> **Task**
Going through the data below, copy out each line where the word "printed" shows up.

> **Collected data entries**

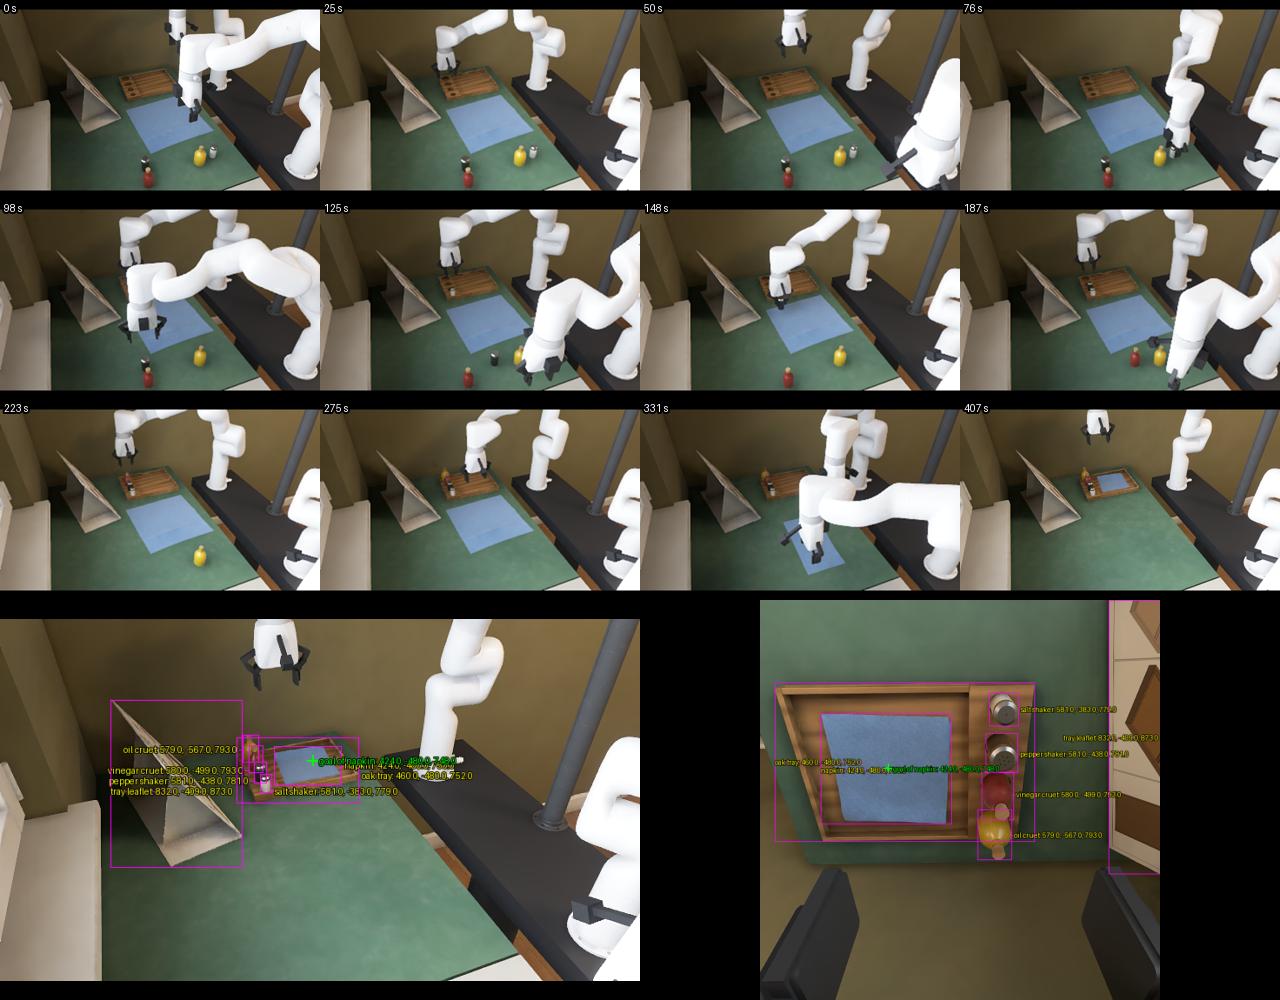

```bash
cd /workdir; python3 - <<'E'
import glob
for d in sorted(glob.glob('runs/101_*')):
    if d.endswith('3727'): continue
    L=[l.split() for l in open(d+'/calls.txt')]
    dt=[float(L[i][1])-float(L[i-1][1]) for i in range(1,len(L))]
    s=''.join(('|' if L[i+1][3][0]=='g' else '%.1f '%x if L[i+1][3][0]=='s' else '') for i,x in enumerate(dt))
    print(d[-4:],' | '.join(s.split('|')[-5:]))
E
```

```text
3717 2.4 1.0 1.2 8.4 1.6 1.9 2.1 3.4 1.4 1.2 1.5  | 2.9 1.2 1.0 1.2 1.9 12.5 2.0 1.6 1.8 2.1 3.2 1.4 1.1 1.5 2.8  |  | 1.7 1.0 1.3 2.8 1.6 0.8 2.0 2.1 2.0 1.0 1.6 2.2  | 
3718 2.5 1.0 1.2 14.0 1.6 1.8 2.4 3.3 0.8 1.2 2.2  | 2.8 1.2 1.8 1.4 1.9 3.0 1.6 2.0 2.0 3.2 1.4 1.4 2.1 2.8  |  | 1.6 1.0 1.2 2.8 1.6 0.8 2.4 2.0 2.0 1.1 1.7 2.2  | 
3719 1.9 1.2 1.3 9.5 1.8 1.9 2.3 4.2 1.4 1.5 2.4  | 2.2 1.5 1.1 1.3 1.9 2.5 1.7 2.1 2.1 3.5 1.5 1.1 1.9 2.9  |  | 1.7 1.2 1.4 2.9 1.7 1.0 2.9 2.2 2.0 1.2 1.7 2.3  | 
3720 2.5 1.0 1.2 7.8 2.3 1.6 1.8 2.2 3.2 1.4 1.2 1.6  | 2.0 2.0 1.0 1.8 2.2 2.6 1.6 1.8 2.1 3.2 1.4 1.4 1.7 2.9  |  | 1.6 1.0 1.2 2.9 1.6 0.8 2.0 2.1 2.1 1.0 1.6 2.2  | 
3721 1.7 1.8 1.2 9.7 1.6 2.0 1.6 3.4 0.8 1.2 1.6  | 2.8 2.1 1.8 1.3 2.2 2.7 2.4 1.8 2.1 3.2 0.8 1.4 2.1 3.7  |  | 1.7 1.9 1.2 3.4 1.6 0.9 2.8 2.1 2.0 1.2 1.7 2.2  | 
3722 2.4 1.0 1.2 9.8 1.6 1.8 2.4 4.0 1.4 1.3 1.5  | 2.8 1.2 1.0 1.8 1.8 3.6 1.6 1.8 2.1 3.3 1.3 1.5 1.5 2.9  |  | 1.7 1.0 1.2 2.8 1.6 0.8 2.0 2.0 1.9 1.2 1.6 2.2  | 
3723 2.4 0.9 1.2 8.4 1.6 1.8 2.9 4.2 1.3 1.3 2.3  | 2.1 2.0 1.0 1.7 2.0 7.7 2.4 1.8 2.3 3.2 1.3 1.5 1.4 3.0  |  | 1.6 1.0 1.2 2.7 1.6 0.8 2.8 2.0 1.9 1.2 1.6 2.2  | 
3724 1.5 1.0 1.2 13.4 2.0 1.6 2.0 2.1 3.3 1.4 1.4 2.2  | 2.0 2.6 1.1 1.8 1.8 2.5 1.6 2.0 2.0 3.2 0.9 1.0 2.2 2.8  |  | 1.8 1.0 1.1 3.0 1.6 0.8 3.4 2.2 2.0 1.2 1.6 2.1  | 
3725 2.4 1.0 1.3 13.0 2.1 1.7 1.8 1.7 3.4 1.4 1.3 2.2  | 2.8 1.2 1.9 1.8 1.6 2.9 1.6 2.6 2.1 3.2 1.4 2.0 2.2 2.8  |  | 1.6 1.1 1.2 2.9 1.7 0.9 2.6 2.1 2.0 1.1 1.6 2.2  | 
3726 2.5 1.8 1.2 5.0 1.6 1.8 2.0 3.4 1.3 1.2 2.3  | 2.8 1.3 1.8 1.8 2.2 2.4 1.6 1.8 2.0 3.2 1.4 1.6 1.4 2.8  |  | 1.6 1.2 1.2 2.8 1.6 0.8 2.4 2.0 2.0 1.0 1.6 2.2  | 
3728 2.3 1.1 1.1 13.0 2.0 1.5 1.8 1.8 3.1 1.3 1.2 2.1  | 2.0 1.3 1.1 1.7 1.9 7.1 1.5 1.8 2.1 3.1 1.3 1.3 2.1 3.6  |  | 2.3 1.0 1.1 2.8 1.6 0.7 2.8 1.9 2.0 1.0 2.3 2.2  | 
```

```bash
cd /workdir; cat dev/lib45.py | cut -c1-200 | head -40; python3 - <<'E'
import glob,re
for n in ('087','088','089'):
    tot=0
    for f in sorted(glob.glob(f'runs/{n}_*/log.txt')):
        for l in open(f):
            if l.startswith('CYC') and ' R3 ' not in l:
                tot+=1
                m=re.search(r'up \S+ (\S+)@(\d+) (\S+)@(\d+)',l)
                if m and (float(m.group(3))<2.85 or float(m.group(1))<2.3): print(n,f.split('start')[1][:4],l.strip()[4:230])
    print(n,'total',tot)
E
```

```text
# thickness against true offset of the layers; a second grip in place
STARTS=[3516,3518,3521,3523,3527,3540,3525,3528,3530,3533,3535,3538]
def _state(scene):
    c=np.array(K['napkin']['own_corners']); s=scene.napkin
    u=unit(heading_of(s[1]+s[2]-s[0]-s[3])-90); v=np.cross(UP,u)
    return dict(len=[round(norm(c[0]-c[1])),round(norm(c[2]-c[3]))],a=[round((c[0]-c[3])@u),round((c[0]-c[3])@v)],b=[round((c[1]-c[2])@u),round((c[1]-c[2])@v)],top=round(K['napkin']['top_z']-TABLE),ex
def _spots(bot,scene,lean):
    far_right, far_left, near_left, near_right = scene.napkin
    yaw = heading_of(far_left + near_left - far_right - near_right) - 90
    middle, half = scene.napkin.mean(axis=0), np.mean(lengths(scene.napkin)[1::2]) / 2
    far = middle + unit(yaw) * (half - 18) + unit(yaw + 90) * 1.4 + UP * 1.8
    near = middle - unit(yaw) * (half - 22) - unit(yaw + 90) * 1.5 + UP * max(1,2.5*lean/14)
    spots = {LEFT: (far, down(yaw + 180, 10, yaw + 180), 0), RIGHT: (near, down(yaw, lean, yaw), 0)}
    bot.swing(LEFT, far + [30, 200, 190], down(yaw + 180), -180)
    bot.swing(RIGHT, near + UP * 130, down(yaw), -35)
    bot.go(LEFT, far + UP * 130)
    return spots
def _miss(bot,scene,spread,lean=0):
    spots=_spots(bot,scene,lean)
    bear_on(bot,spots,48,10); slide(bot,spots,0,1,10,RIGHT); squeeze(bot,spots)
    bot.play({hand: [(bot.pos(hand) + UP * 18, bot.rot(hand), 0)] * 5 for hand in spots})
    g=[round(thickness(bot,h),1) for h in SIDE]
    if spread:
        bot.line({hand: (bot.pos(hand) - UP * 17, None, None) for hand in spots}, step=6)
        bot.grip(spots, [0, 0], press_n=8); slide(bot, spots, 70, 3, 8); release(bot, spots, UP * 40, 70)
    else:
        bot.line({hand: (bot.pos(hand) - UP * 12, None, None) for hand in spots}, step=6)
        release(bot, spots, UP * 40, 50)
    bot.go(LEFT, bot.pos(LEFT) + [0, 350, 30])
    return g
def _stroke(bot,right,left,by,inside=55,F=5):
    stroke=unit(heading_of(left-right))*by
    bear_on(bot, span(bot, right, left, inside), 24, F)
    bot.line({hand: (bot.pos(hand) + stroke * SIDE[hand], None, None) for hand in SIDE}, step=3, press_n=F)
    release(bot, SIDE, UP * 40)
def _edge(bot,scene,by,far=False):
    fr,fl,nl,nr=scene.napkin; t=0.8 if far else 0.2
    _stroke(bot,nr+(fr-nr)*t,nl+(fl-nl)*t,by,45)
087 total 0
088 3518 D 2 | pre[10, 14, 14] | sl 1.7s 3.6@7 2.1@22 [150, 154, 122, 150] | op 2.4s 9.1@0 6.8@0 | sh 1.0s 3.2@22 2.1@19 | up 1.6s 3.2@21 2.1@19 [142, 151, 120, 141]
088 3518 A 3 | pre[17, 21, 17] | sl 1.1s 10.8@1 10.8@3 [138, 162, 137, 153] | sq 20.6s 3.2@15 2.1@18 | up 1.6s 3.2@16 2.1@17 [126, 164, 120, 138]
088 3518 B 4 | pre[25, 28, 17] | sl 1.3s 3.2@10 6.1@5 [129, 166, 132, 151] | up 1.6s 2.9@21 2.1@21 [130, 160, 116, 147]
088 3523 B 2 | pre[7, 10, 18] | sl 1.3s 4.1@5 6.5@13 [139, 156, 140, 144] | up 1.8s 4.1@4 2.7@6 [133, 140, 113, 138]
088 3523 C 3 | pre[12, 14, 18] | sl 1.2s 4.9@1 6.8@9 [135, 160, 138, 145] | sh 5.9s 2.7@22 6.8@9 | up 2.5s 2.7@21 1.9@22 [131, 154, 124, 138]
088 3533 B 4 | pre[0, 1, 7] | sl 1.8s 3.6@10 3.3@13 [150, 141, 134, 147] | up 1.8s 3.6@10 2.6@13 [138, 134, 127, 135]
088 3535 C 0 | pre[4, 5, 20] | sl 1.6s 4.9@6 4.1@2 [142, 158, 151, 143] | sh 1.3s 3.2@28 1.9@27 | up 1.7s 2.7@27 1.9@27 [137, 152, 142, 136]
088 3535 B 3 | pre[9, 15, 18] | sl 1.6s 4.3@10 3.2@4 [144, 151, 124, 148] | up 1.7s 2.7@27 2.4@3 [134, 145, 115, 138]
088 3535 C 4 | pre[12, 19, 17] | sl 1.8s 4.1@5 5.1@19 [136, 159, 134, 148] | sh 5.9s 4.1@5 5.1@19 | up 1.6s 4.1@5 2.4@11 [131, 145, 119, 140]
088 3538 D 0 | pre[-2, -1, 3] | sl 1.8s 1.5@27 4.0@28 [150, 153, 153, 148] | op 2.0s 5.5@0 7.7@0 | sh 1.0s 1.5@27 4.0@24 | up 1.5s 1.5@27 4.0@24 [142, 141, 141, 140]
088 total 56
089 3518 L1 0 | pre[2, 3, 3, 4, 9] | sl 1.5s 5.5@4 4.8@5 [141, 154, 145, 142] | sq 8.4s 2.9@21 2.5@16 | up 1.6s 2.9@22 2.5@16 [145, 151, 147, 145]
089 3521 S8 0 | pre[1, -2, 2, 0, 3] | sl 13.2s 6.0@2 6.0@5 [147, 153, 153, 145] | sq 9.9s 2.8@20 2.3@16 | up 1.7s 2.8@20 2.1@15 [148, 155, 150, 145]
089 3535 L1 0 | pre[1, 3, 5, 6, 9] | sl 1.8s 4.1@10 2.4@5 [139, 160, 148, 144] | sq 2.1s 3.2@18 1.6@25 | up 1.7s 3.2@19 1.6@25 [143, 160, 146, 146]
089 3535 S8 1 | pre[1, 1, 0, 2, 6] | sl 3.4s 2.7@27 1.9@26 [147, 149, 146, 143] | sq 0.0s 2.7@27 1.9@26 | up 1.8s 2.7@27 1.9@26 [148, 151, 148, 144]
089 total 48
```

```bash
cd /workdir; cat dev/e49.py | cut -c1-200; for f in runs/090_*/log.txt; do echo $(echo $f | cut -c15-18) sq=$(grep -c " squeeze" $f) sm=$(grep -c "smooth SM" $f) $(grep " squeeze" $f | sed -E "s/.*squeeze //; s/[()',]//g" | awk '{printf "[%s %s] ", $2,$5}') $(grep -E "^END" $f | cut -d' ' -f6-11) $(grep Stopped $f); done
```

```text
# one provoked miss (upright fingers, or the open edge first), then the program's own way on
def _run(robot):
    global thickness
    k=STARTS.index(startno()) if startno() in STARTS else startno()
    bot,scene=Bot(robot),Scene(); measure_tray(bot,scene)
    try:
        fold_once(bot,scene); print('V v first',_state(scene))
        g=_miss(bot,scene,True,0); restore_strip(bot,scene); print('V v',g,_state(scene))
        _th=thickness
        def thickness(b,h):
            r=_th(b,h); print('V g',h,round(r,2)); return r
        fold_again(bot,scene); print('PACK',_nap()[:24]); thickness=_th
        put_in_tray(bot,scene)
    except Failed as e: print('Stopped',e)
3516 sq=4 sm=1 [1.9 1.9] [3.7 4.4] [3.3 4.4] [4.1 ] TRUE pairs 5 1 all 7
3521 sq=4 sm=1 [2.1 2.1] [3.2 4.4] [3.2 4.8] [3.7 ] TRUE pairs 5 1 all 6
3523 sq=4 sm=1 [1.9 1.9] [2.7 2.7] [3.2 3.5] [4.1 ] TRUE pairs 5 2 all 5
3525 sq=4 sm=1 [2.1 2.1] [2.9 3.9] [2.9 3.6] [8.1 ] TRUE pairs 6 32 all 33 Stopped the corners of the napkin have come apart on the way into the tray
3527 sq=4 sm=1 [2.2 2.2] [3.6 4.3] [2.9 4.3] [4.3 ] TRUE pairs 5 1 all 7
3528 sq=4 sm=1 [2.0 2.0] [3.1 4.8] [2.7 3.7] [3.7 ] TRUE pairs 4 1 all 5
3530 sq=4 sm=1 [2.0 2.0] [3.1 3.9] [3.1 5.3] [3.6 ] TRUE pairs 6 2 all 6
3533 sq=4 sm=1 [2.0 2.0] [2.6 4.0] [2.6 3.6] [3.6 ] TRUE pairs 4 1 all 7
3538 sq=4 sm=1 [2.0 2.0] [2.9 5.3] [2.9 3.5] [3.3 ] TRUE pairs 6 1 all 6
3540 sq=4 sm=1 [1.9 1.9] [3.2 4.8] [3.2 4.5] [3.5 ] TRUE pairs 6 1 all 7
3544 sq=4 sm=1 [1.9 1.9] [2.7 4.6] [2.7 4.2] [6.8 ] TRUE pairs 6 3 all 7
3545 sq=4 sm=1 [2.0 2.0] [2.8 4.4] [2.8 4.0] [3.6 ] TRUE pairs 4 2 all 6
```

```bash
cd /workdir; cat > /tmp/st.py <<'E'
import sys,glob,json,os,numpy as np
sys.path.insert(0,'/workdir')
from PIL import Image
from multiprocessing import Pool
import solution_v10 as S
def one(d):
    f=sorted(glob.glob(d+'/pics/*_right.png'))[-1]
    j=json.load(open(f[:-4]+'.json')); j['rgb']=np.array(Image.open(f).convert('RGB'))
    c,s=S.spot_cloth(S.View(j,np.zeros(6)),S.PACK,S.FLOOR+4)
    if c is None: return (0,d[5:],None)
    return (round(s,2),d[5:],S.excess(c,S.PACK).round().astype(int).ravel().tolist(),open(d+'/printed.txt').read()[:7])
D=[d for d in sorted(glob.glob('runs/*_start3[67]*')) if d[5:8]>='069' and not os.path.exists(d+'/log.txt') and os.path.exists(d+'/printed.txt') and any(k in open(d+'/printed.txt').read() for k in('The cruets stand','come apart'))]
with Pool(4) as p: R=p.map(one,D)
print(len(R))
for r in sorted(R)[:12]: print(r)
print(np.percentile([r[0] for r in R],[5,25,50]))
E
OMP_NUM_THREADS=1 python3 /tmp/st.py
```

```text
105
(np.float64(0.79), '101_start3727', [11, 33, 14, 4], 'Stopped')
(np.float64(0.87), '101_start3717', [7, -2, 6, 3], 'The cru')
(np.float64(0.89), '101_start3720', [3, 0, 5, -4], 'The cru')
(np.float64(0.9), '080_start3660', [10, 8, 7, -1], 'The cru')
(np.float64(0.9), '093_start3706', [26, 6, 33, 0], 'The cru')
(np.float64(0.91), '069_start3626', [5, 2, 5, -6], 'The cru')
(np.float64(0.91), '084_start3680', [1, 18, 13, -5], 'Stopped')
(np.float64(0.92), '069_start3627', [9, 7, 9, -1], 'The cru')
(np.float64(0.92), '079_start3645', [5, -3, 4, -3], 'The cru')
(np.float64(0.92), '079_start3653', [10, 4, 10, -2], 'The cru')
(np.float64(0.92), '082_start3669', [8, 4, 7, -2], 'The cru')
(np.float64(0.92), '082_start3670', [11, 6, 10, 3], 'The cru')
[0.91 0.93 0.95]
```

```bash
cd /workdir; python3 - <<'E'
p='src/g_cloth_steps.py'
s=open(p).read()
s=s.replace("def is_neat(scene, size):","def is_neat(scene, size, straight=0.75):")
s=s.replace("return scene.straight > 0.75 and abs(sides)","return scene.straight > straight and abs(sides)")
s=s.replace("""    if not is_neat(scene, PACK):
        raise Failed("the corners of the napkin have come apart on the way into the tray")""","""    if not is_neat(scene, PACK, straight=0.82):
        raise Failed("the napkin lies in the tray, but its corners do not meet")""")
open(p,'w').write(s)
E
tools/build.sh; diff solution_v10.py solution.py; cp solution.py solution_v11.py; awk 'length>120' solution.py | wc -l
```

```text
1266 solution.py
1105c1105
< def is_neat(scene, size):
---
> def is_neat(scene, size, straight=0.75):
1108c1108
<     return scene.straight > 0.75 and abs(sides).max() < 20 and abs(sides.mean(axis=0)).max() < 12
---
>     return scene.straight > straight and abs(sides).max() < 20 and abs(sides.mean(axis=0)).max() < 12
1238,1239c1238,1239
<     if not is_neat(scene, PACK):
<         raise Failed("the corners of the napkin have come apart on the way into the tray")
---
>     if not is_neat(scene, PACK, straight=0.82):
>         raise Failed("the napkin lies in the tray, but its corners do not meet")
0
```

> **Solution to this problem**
    return (round(s,2),d[5:],S.excess(c,S.PACK).round().astype(int).ravel().tolist(),open(d+'/printed.txt').read()[:7])
D=[d for d in sorted(glob.glob('runs/*_start3[67]*')) if d[5:8]>='069' and not os.path.exists(d+'/log.txt') and os.path.exists(d+'/printed.txt') and any(k in open(d+'/printed.txt').read() for k in('The cruets stand','come apart'))]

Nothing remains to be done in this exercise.